Mañana martes 12 de abril, Gregorio Luri en Sevilla presentará su libro sobre Platón



Mañana martes, 12 de abril, Gregorio Luri presentará en Sevilla, su vocabulario de Platón.

Se trata de un libro imprescindible, del que ya se prepara su edición al búlgaro.

El acto tendrá lugar a las 19'30 horas en el salón de actos del IES Murillo de Sevilla (zona Nervión).

Los que aún no dispongan de la obra podrán adquirirla en el acto.

El catedrático Paco Socas, hará de maestro de ceremonias en dicha presentación.

Escuchar a Gregorio Luri es aprender. Quedan todos invitados.



miércoles, 7 de octubre de 2009

Broza



Todos podemos hacer lo que queramos. Todos. Ocurre que unos son capaces de hacerlo de una forma y otros de otra. Y al final siempre buscamos lo mismo y encontramos lo mismo, el vacío.

Así lo que desees lo consigues, de una forma siempre incierta. Es el principio de todas las cosas: la broza.

Todos tenemos un destino especial. Pero no servimos para nada. Nuestros actos son inútiles.

El origen de las depresiones es la broza. El origen de nuestra alegría es la broza.

Todo se acaba. Nada permanece.
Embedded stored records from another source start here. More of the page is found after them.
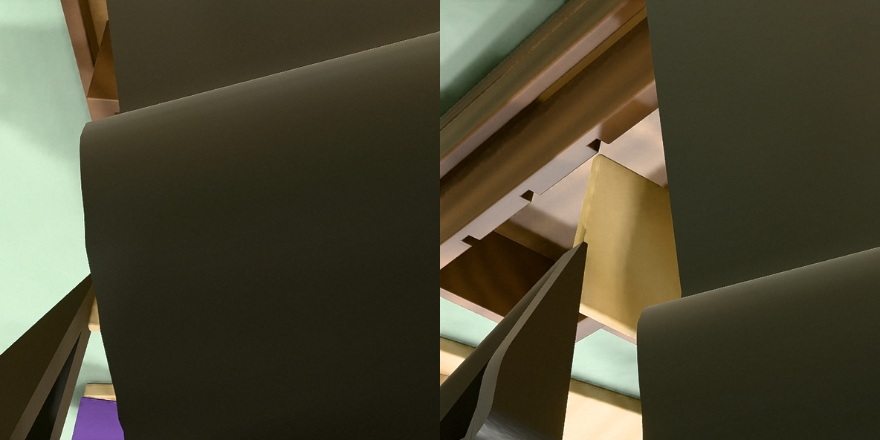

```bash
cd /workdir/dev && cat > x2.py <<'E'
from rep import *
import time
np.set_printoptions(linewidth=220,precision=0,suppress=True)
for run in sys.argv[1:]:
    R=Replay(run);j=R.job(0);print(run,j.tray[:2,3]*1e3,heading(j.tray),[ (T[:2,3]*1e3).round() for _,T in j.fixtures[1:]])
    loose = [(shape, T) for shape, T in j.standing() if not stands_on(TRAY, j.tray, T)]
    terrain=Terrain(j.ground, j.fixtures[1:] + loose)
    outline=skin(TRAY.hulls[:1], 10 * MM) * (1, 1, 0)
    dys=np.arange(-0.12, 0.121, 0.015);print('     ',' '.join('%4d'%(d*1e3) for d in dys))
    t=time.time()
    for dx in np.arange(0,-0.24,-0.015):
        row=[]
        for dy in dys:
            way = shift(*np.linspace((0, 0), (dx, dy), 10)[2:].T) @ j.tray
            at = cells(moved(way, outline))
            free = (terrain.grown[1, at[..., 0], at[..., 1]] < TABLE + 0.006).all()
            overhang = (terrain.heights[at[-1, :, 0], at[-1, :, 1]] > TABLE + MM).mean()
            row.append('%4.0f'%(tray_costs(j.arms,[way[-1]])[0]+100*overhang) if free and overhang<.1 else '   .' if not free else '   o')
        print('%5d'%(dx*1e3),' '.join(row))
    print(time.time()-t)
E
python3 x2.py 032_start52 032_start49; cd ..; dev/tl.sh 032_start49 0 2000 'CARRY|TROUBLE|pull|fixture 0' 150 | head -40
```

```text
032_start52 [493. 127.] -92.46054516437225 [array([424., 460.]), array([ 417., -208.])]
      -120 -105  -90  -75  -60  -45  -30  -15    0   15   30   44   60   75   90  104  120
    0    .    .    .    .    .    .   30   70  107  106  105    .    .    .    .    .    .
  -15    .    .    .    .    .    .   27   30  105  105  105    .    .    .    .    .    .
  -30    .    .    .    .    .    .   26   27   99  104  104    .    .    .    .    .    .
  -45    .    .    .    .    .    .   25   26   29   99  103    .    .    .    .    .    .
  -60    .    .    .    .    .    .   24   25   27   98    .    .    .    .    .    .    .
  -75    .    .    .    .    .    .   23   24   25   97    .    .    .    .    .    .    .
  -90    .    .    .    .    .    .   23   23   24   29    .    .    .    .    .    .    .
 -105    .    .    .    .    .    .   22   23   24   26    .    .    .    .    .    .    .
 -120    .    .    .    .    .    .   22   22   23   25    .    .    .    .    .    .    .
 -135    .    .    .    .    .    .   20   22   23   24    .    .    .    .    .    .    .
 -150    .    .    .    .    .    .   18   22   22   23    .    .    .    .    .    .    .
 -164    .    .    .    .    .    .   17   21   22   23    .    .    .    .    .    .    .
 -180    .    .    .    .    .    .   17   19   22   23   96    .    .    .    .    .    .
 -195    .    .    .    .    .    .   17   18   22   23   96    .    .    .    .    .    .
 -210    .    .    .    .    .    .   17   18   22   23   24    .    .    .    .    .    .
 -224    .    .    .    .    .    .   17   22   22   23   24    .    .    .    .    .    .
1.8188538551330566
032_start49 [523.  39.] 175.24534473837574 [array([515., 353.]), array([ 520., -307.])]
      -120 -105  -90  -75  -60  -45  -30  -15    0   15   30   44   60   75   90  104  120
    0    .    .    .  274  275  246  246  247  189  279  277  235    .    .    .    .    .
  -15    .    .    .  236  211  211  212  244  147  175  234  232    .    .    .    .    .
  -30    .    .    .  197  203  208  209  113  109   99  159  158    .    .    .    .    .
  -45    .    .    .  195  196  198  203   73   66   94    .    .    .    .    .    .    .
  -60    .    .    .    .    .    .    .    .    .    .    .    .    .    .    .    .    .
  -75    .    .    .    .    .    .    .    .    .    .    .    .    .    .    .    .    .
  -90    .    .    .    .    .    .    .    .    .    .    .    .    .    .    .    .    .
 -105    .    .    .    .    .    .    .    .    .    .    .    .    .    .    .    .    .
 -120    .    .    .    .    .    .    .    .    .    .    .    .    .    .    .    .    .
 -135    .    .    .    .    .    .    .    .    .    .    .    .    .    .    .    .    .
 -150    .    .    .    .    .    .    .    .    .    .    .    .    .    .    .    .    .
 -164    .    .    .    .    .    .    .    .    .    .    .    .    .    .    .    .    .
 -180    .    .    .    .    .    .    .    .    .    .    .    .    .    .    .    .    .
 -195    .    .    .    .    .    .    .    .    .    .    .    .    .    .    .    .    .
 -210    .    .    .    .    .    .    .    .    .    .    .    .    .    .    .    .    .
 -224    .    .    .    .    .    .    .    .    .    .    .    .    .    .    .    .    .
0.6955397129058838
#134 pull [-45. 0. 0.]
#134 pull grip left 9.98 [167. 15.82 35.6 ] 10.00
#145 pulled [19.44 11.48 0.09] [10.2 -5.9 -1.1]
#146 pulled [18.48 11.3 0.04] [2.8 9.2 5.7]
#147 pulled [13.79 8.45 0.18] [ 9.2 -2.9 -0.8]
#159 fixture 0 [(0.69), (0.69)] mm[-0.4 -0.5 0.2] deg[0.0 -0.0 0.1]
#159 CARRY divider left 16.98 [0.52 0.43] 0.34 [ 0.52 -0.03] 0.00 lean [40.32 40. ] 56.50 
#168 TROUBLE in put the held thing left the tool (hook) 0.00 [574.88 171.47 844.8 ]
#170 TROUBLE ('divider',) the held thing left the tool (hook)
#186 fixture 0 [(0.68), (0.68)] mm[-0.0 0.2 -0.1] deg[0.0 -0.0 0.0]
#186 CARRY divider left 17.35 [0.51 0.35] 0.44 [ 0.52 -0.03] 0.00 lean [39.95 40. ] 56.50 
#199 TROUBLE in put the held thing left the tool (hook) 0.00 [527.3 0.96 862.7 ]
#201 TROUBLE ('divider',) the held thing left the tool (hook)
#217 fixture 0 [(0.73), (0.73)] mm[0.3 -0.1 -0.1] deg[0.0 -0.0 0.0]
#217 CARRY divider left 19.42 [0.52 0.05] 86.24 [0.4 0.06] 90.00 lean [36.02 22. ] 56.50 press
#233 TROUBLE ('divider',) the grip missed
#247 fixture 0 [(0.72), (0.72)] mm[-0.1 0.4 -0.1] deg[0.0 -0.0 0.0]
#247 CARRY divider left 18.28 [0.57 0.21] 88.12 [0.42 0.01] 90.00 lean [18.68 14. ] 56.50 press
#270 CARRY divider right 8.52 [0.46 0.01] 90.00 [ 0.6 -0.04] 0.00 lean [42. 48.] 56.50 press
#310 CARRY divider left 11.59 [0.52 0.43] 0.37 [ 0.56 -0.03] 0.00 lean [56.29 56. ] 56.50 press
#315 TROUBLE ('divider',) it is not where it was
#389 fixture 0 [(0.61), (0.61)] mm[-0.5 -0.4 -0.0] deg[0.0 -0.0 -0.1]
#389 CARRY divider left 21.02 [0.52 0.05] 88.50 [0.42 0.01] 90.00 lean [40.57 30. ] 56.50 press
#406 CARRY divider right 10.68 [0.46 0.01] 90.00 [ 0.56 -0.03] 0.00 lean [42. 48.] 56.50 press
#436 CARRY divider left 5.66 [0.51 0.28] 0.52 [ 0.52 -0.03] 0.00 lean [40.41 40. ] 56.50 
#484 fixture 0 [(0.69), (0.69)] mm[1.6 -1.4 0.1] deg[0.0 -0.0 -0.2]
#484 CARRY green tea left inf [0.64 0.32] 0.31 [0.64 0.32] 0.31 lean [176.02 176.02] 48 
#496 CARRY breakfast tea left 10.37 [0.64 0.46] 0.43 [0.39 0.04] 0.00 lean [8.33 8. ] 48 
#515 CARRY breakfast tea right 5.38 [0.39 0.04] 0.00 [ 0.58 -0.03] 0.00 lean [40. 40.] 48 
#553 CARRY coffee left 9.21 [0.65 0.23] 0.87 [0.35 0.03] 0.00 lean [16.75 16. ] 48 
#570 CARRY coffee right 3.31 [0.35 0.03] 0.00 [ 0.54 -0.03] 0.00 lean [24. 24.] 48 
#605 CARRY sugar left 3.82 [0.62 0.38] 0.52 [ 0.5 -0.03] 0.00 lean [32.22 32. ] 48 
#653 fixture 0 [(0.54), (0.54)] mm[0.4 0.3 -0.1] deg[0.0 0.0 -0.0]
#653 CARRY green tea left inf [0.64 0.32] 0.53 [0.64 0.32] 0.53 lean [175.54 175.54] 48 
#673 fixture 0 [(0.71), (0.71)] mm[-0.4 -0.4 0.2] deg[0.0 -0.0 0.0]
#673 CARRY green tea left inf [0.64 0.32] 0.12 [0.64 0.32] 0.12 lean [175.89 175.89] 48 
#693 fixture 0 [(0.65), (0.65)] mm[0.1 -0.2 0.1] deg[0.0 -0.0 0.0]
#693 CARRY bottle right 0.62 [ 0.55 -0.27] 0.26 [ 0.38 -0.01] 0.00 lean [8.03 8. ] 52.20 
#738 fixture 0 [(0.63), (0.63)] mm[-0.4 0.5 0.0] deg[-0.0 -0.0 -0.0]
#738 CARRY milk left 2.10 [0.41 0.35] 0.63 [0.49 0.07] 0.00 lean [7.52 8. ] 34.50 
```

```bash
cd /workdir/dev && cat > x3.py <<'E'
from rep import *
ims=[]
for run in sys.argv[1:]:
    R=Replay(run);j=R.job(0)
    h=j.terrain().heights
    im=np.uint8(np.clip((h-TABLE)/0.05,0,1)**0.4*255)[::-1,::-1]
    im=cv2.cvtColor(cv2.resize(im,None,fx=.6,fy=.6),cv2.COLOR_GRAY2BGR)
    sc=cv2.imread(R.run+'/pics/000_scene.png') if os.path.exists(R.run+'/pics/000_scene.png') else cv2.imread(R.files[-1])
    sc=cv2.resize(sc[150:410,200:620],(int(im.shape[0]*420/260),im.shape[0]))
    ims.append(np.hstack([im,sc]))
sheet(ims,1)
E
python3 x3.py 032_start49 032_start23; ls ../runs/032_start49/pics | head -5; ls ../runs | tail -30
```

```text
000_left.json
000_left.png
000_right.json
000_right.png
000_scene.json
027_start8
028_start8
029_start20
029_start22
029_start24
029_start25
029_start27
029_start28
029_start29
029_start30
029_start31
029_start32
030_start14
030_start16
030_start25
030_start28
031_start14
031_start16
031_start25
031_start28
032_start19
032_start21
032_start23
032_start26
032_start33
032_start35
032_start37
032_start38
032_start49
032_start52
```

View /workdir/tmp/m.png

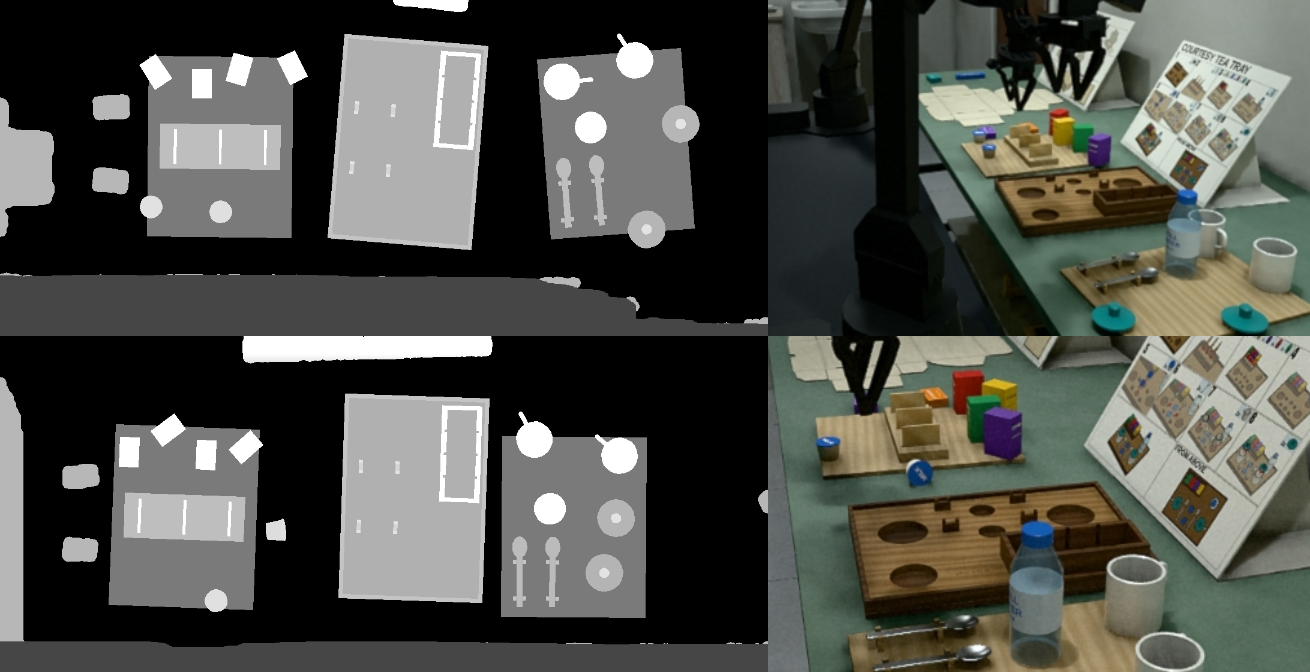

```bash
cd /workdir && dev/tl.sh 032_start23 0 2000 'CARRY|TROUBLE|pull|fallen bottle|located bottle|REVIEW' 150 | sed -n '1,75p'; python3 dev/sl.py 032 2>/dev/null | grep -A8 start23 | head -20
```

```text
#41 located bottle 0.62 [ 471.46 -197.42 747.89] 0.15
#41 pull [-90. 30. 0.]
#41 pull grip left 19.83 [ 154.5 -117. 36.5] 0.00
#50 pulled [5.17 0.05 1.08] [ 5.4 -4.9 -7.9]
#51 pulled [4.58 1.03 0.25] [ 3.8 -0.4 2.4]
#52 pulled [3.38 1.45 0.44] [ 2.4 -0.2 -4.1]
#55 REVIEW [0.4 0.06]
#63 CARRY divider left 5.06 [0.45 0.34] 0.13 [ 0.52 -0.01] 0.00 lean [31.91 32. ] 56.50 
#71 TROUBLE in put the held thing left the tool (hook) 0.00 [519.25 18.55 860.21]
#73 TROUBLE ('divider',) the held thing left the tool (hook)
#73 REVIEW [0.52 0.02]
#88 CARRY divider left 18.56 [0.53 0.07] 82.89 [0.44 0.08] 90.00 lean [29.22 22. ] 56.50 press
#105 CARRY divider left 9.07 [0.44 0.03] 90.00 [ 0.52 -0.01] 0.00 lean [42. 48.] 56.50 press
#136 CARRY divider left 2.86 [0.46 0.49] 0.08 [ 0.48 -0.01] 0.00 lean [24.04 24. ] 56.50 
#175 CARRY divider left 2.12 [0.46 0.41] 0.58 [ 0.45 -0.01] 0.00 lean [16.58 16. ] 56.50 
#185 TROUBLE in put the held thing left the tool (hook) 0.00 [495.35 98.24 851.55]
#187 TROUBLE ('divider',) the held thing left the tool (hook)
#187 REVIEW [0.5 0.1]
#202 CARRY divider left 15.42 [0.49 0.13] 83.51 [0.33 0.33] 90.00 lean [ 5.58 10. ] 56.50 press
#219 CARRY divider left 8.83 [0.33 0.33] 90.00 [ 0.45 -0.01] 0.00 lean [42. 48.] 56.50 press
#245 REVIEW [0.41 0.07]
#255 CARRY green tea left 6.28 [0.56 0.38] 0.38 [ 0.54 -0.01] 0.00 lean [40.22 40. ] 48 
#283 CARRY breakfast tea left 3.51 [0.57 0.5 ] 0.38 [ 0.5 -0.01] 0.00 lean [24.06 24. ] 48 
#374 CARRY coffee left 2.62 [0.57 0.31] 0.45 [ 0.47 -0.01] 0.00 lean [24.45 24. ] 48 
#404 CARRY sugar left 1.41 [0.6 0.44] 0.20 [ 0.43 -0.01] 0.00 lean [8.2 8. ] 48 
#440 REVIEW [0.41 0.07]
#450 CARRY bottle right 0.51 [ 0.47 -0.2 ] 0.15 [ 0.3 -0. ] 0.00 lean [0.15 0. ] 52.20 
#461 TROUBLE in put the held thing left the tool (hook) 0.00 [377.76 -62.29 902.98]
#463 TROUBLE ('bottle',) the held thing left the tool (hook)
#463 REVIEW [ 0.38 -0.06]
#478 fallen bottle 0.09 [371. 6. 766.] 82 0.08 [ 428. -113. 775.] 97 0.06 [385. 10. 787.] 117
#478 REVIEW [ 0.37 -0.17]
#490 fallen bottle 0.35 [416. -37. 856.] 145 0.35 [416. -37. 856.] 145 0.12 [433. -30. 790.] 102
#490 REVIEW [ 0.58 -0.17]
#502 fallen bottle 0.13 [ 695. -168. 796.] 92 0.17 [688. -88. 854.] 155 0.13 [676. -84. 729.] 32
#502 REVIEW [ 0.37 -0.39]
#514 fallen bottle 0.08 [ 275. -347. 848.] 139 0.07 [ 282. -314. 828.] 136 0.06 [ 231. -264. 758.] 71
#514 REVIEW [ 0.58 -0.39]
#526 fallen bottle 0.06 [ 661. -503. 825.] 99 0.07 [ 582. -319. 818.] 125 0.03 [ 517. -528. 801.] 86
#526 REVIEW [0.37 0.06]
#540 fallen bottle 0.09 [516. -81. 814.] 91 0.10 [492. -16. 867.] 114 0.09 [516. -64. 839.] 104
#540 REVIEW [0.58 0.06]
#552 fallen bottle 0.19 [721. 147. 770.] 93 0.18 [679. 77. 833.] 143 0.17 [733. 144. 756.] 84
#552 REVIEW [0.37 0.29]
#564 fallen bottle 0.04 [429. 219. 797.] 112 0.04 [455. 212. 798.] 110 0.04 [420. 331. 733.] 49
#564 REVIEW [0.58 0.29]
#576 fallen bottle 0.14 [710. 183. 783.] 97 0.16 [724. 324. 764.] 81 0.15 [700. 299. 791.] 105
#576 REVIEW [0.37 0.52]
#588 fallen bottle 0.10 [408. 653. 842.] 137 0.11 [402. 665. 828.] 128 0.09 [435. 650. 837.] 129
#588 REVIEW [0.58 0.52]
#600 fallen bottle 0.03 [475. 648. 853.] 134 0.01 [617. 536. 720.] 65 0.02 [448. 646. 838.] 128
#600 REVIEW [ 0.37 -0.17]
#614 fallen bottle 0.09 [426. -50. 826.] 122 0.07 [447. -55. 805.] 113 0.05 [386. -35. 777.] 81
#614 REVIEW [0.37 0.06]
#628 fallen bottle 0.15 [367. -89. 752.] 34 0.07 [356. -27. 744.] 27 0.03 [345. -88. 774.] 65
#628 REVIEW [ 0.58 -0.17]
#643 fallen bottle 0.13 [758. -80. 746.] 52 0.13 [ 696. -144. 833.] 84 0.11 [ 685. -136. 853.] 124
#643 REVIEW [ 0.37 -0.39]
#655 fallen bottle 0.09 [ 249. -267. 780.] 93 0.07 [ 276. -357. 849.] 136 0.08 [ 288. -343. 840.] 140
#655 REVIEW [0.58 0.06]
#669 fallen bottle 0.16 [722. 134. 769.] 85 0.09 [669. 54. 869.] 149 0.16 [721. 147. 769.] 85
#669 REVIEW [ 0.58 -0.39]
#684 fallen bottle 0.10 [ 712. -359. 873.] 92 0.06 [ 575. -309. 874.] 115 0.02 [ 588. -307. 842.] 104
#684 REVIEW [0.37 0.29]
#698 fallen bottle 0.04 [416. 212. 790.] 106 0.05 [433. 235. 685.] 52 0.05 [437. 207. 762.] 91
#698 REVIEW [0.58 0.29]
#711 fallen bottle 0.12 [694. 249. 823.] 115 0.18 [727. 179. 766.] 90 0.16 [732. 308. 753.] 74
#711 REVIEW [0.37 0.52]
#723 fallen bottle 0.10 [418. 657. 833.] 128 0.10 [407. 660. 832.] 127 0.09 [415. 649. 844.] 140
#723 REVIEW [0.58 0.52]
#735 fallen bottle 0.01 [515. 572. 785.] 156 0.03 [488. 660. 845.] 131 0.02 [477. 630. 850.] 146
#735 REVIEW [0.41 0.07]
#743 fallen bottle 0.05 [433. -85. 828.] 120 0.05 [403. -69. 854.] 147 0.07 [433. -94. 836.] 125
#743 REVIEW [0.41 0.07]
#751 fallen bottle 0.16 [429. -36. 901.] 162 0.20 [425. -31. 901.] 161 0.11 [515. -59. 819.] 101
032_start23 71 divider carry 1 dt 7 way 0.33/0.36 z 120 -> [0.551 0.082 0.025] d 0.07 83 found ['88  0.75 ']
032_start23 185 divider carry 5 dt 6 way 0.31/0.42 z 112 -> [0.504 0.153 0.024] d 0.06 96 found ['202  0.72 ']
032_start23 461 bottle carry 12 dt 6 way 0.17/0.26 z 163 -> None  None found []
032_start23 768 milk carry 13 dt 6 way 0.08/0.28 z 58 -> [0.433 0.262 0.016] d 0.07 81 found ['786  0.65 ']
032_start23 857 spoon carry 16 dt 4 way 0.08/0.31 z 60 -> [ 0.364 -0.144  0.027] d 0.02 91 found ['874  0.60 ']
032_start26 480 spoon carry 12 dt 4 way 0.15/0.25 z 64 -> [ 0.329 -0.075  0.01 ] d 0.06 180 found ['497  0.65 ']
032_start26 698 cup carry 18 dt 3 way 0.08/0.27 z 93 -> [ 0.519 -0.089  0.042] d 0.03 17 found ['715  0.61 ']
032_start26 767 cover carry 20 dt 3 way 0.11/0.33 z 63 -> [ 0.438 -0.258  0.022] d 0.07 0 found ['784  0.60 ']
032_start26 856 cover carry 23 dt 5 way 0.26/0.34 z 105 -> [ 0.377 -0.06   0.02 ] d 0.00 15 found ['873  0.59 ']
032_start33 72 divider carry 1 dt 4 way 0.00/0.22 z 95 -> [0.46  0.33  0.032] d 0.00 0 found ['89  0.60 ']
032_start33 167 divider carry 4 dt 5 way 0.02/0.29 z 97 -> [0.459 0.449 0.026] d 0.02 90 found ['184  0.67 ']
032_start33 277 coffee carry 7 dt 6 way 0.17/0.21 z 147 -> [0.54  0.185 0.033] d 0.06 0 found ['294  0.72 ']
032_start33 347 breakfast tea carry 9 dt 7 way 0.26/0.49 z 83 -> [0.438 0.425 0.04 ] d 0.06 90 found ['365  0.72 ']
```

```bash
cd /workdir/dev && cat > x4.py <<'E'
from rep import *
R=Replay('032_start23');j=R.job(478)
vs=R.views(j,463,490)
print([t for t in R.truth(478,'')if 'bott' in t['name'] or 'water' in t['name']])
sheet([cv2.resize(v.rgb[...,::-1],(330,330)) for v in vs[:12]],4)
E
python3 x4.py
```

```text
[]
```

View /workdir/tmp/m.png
Ni siquiera aquello que es el principio, la broza.


viernes, 18 de septiembre de 2009

Existencialis



Tener una crisis es algo fuerte y grande. La provoca el estrés, el desengaño, la falta de paciencia, las cosas mal hechas, los desconciertos, la agonía.

Tener una crisis suele estar acompañado de un momento de rabia donde cuentas y cuentas y los números nunca se acaban.

A veces, en no muchas situaciones, esa crisis afecta a más de un campo de tu vida: profesional, familiar, ocio. Entonces hemos tocado fondo.

Y tocar fondo significa encontrar una ficción a la que puedes engañar. La llamas bonita, guapa, barata. Pero te agita, te corrompe, manifiesta un desconsuelo, y el nudo marinero que se forma, aprisiona momentos y virtudes.

Dejemos la pasión para el buen rato. Ahora toca sufrir, pero no cambies. Yo no voy a llorar, nunca lo olvides. Quiero reír entonces, y lo prudente aquí es vivir, pero vivir a nuestra manera, que no es otra cosa que tener una crisis.


miércoles, 16 de septiembre de 2009

La doble verdad



Dicen que un acierto no es más que una impertinencia. Pero también dicen que todos tenemos un doble en otra parte de nuestro mundo.

Una vez conocí a la doble de una amiga en otro país muy lejano. Físicamente eran iguales, pero no tenían nada en común.

Nadie me ha dicho que existe otro igual que yo, aunque tengo la certeza que estará en otro lugar.

Siempre he tenido la curiosidad, y observo por si un día me lo encuentro y mantenemos una conversación. Profunda o no, debe ser algo inaudito, atroz, algo casi mágico. Hablas contigo mismo, y hasta puedes tocarte.

Esto que digo se contradice con la teoría del doble aspecto de Spinoza, pero no lo hace con la teoría de la doble verdad. Todo es cierto, todo es impertinencia.


martes, 8 de septiembre de 2009

Ser y destrucción



Nunca entenderé porqué Parménides opinaba y escribía que la guerra era el arte de destruir. Siempre pensé que la destrucción era sinónimo de horror, pero para el griego era arte.

La segunda parte de la cita es muy manida, y la evito. Ya he tenido mi dosis de política estos últimos días. La política no es arte.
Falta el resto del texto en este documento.